91Ó°ÊÓ

When it comes to solving equations, the key is breaking down the process into manageable steps. For trigonometric equations like the one in the problem, the aim is to isolate the term involving the trigonometric function. In the equation \(3 \tan^{3} x = \tan x\), the first smart move is simplifying by dividing both sides by \(\tan x\). This is done under the condition that \(\tan x eq 0\), to avoid division by zero.

This step reduces the equation to \(3 \tan^{2} x = 1\). Solving the simplified form involves algebraic manipulation or using inverse functions, leading us to find the values for \(x\). This procedure is a common technique for handling various trigonometric equations, helping break complex problems into simpler parts.

The tangent function, denoted as \(\tan x\), is a fundamental trigonometric function with periodic properties. Tan is known for its unique behavior across its domain. It repeats its pattern every \(\pi\) radians, illustrating its periodic nature.

For any angle \(x\), \(\tan x\) can take on any real number value, making it different from sine and cosine. This characteristic is pivotal when resolving equations like \(3 \tan^{3} x = \tan x\). The function’s undefined points occur where the cosine is zero (e.g., \(\frac{\pi}{2}, \frac{3\pi}{2}\), etc.), leading to asymptotes in its graph.

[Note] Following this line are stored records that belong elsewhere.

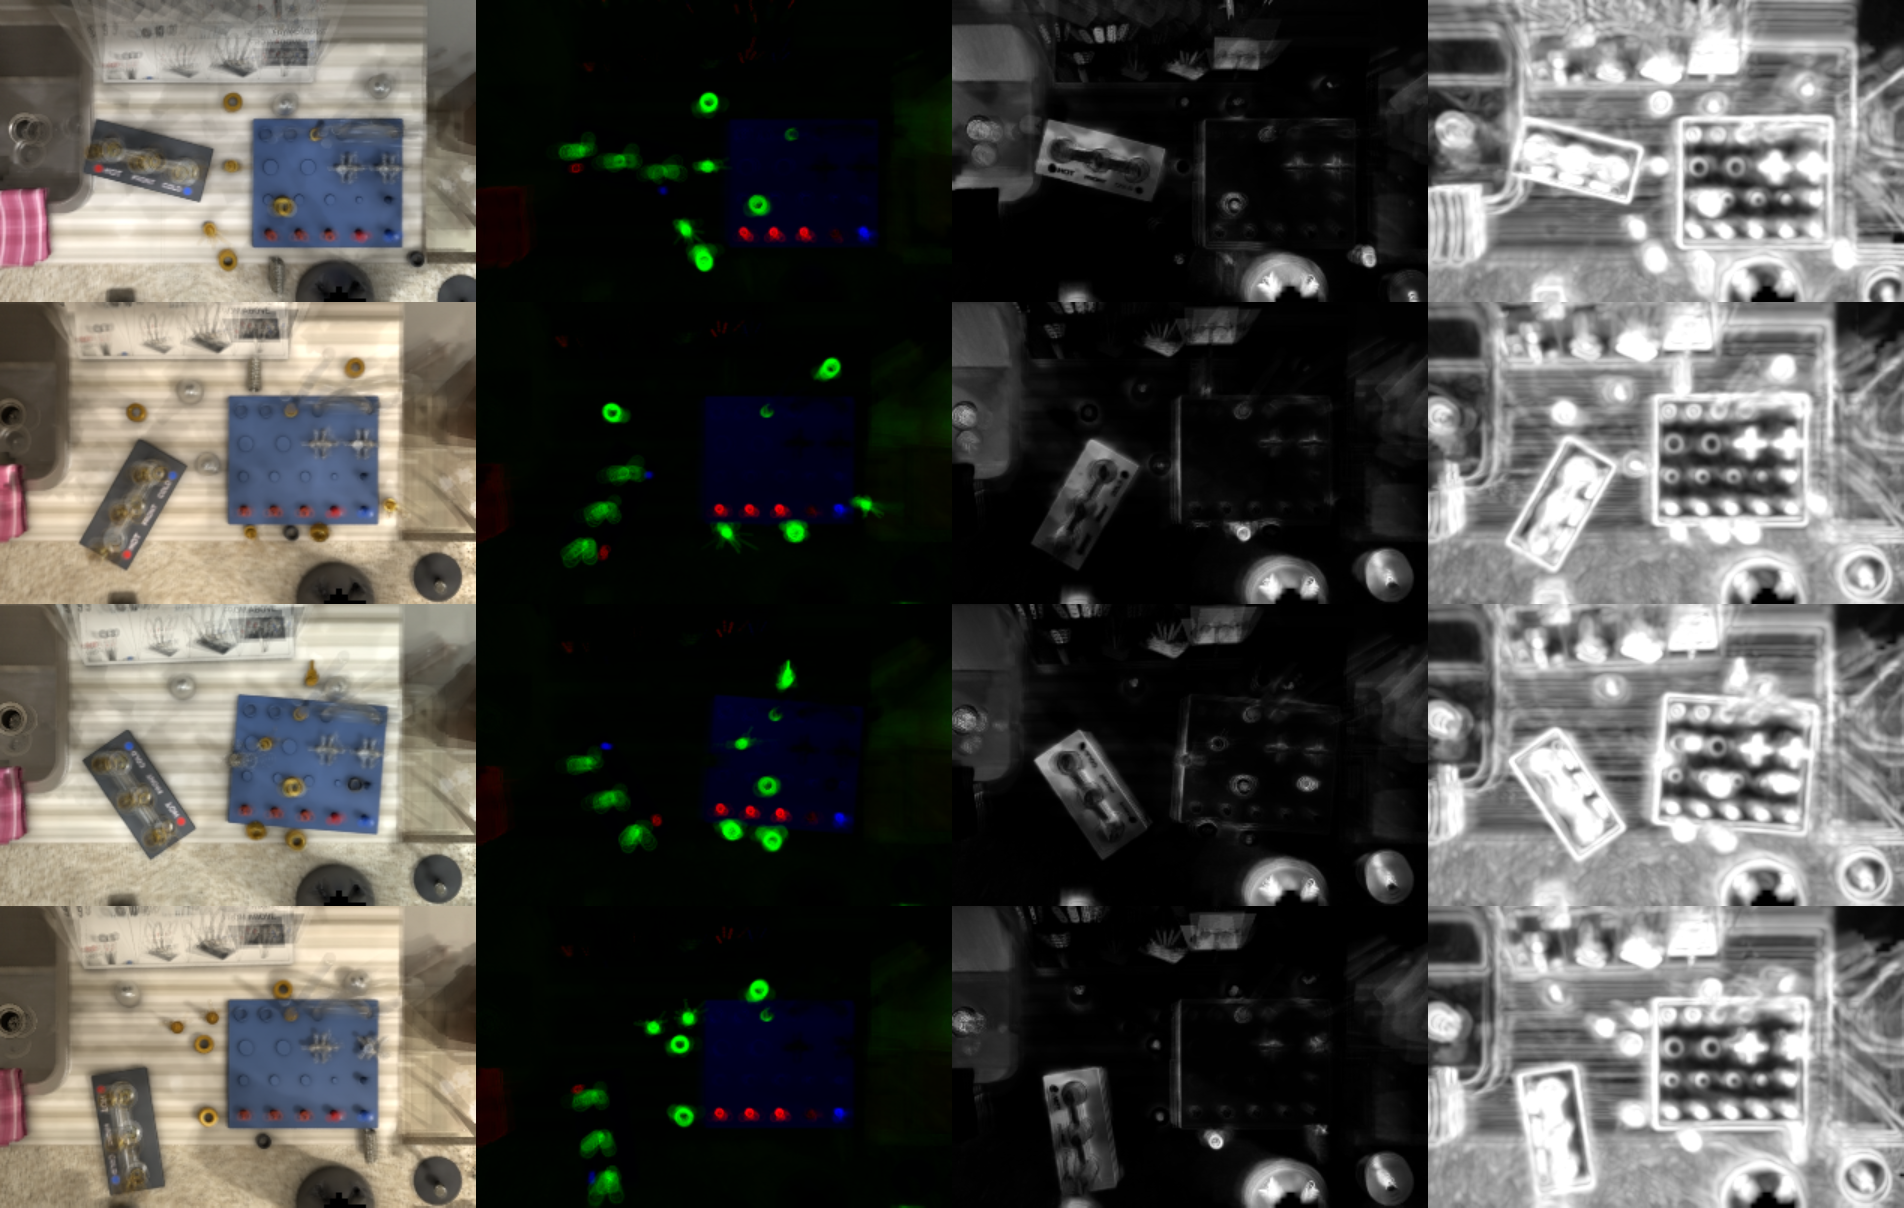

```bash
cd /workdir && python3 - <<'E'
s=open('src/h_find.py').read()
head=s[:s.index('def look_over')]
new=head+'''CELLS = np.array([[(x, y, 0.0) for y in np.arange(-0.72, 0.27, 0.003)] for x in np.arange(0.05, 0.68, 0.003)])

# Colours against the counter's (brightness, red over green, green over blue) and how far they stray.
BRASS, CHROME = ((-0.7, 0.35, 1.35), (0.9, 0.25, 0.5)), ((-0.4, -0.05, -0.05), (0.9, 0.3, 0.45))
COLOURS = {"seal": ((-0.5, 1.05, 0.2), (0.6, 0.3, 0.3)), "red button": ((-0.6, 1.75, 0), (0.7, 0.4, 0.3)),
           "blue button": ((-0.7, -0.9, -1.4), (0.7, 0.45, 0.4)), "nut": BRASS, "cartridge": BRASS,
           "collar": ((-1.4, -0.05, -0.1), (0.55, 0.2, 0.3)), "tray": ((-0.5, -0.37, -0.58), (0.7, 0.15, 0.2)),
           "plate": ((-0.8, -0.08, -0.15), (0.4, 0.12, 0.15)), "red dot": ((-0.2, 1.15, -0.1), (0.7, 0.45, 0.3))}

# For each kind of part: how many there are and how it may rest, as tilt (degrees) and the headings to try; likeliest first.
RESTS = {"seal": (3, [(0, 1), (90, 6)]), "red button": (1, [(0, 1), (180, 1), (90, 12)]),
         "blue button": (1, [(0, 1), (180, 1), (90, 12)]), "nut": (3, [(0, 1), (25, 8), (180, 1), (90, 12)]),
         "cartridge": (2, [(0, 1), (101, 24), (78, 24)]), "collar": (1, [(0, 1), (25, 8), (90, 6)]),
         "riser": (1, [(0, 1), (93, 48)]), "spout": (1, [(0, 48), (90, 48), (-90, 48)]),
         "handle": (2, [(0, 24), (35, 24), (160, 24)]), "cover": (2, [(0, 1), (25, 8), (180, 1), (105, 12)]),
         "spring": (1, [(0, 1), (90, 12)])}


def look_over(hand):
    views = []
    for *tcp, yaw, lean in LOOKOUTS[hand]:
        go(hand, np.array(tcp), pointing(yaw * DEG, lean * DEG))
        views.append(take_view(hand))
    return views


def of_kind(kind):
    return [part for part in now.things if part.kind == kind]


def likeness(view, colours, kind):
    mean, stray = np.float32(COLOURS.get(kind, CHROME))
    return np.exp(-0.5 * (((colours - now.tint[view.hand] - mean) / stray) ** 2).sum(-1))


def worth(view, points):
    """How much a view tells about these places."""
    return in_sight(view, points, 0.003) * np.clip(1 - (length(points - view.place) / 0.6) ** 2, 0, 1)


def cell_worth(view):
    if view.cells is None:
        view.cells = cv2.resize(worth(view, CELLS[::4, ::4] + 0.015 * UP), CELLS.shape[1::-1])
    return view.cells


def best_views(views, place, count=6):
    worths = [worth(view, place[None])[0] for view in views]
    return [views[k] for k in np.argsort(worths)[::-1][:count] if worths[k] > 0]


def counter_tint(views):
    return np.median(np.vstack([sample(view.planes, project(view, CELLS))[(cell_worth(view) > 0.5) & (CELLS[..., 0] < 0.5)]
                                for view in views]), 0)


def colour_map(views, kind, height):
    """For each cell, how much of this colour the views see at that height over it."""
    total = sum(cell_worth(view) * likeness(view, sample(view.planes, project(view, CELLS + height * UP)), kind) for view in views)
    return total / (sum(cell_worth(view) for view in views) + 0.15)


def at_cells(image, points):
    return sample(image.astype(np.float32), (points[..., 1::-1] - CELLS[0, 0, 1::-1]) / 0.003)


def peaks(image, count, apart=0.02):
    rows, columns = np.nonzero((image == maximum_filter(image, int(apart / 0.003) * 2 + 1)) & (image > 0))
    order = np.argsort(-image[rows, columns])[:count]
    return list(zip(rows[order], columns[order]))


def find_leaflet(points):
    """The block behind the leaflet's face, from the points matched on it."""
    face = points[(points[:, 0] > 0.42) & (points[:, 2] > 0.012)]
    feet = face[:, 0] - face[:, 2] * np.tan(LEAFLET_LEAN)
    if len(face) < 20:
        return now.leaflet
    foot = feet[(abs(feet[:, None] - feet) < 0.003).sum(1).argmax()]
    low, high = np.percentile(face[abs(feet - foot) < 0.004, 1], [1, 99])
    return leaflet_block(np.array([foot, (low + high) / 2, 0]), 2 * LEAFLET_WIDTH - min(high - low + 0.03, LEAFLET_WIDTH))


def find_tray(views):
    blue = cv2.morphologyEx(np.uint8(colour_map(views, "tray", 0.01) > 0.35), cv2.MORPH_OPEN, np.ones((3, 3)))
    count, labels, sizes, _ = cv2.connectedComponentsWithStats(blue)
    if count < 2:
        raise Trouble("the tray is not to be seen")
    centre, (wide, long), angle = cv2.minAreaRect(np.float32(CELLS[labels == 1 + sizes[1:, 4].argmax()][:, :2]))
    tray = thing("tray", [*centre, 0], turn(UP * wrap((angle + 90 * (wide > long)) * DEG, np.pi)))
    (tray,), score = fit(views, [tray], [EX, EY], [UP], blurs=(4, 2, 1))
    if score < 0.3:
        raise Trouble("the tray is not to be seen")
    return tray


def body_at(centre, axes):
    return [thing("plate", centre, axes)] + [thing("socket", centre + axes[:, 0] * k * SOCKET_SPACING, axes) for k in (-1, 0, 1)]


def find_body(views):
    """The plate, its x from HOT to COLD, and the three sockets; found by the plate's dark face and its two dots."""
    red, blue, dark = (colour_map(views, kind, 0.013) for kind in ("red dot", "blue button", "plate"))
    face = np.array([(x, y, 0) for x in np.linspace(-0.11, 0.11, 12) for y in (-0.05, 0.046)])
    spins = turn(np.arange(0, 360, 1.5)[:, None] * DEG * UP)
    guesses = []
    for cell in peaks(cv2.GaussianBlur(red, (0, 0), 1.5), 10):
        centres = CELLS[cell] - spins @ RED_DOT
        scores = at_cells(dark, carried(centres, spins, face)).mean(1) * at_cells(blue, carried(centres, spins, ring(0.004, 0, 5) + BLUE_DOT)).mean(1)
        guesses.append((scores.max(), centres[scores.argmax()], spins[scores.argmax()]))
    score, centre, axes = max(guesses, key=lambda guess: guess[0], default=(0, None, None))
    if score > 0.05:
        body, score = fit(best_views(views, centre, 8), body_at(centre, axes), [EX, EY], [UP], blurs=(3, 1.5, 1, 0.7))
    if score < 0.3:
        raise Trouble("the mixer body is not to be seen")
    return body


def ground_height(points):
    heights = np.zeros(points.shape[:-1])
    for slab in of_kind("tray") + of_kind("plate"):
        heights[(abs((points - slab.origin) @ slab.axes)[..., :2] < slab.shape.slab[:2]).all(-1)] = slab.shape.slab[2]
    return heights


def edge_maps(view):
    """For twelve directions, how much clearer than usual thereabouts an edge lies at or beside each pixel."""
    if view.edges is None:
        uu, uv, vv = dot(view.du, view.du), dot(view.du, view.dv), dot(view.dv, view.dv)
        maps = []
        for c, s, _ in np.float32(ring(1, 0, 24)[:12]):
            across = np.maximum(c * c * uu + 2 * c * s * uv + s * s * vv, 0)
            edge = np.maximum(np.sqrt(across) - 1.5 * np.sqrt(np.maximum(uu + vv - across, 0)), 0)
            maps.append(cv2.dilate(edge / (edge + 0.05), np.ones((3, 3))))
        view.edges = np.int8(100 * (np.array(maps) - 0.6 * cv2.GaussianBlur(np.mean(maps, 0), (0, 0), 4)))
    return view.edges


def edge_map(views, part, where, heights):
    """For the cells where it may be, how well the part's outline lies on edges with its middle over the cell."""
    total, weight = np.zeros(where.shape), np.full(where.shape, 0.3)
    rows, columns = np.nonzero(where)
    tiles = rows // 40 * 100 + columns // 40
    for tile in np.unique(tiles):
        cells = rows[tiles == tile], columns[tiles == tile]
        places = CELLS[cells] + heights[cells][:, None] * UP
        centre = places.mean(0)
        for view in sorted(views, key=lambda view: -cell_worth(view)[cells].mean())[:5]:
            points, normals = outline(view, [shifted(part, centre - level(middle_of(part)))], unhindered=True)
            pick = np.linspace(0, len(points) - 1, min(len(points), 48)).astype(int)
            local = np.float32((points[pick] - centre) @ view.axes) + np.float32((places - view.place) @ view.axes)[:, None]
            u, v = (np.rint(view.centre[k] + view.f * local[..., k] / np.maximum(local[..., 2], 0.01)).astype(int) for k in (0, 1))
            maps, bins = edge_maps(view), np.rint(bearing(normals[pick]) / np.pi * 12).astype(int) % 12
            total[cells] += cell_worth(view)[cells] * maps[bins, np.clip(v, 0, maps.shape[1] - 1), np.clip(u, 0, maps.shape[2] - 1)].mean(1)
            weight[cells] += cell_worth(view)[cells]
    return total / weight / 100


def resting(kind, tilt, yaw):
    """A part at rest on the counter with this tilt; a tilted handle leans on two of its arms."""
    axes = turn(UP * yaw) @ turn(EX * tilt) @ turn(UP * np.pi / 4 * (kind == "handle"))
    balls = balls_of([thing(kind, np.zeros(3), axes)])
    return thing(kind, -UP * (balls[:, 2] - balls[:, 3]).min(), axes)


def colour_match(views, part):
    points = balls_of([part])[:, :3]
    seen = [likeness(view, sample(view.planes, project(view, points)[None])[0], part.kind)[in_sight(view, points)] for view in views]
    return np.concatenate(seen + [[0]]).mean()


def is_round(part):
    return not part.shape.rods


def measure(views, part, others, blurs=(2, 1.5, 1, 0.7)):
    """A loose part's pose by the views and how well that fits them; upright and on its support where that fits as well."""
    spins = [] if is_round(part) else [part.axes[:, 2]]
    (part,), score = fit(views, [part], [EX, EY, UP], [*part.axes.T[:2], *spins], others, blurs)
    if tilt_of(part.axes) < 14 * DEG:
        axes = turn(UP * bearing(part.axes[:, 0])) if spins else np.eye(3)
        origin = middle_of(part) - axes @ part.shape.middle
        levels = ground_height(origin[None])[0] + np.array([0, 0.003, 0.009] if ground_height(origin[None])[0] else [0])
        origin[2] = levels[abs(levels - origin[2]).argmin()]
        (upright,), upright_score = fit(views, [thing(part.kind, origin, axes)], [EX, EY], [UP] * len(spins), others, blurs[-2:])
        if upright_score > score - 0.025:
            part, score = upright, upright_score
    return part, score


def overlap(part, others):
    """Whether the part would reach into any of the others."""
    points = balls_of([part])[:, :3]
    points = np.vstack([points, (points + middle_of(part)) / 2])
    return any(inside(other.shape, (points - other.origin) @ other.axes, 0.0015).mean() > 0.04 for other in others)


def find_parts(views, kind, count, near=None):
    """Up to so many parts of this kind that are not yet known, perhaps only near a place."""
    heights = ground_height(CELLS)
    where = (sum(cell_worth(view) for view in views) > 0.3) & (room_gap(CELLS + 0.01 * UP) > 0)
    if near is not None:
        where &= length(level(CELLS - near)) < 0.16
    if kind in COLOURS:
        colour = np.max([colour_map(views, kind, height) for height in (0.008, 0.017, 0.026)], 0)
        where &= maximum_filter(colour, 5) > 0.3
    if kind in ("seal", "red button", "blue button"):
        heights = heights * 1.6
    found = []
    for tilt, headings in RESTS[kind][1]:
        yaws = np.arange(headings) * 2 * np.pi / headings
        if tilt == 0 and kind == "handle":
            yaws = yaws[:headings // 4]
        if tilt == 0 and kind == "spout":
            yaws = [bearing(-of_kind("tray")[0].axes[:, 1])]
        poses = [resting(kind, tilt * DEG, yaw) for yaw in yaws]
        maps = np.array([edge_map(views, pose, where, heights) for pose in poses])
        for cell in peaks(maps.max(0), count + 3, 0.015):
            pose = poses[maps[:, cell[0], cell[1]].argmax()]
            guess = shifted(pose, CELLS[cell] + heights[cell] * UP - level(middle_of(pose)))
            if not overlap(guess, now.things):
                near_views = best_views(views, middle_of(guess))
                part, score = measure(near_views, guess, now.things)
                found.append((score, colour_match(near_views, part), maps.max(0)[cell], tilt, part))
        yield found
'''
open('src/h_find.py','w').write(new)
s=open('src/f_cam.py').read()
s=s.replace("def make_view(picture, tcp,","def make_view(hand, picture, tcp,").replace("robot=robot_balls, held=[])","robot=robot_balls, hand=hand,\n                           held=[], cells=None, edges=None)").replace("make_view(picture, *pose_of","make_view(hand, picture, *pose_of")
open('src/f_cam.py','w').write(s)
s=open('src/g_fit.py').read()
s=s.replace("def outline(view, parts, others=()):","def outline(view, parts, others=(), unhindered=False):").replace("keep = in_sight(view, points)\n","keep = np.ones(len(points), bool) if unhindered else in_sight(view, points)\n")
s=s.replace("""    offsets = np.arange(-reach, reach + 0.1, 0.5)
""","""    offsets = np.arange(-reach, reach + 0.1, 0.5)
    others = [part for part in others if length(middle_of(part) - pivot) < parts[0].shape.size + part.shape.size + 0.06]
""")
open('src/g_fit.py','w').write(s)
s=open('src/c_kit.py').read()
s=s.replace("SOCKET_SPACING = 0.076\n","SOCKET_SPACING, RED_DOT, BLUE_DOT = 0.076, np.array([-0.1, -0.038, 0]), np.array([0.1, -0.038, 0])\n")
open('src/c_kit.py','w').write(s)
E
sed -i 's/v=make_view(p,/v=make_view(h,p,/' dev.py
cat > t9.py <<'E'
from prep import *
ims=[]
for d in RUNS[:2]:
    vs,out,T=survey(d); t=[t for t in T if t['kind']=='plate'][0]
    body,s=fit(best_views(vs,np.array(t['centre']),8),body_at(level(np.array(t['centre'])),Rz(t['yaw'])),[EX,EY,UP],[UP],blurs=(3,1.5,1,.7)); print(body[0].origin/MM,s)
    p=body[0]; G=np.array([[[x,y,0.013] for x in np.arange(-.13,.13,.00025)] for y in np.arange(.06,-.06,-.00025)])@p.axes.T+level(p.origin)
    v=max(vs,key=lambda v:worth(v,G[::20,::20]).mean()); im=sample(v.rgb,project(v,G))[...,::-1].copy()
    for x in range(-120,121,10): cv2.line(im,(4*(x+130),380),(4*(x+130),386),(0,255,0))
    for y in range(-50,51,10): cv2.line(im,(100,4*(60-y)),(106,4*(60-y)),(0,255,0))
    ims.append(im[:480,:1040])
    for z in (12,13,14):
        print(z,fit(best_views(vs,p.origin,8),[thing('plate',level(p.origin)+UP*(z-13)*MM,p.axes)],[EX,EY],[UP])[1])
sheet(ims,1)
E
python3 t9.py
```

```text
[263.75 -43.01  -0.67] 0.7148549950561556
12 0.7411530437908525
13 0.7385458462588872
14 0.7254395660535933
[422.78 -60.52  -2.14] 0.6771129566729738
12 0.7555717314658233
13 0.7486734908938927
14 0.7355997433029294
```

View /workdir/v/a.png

Such properties are crucial when determining solutions to trigonometric equations, especially when understanding where the function increases or decreases, further aiding in pinpointing solution intervals.

In trigonometric equations, finding solutions within a specified interval is crucial. The given interval \( (0, 2\pi) \) represents one complete cycle of the unit circle. This range helps us determine relevant solutions that match the periodic nature of trigonometric functions.

By solving \(3 \tan^{2} x = 1\), we use the inverse tangent function, identifying where the function equals \(\sqrt{1/3}\) and \(-\sqrt{1/3}\). Specifically, solutions in \((0, \pi)\) include \(x_1 = \arctan(\sqrt{1/3})\) and \(x_2 = \pi - \arctan(\sqrt{1/3})\). Equally, in \((\pi, 2\pi)\), solutions are \(x_3 = \pi + \arctan(\sqrt{1/3})\) and \(x_4 = 2\pi - \arctan(\sqrt{1/3})\).

This technique ensures that solutions are logically extracted from intervals where the tangent function behaves predictably, aiding in clear and accurate trigonometric problem-solving.

Trigonometric identities are essential tools for simplifying and solving equations. They provide relationships between different trigonometric functions, allowing problems to be expressed and solved in various ways.

In this particular exercise, the identity \(\tan(x) = \frac{\sin(x)}{\cos(x)}\) helps us comprehend how the function behaves over its interval. These identities are used in solving equations by transforming and simplifying expressions, offering alternative views and solutions, especially when working with exponential relations or higher powers, as seen with \(3 \tan^{3} x = \tan x\).

By employing identities, simplifying intricate relations becomes achievable, making the mathematics behind trigonometric equations both accessible and solvable.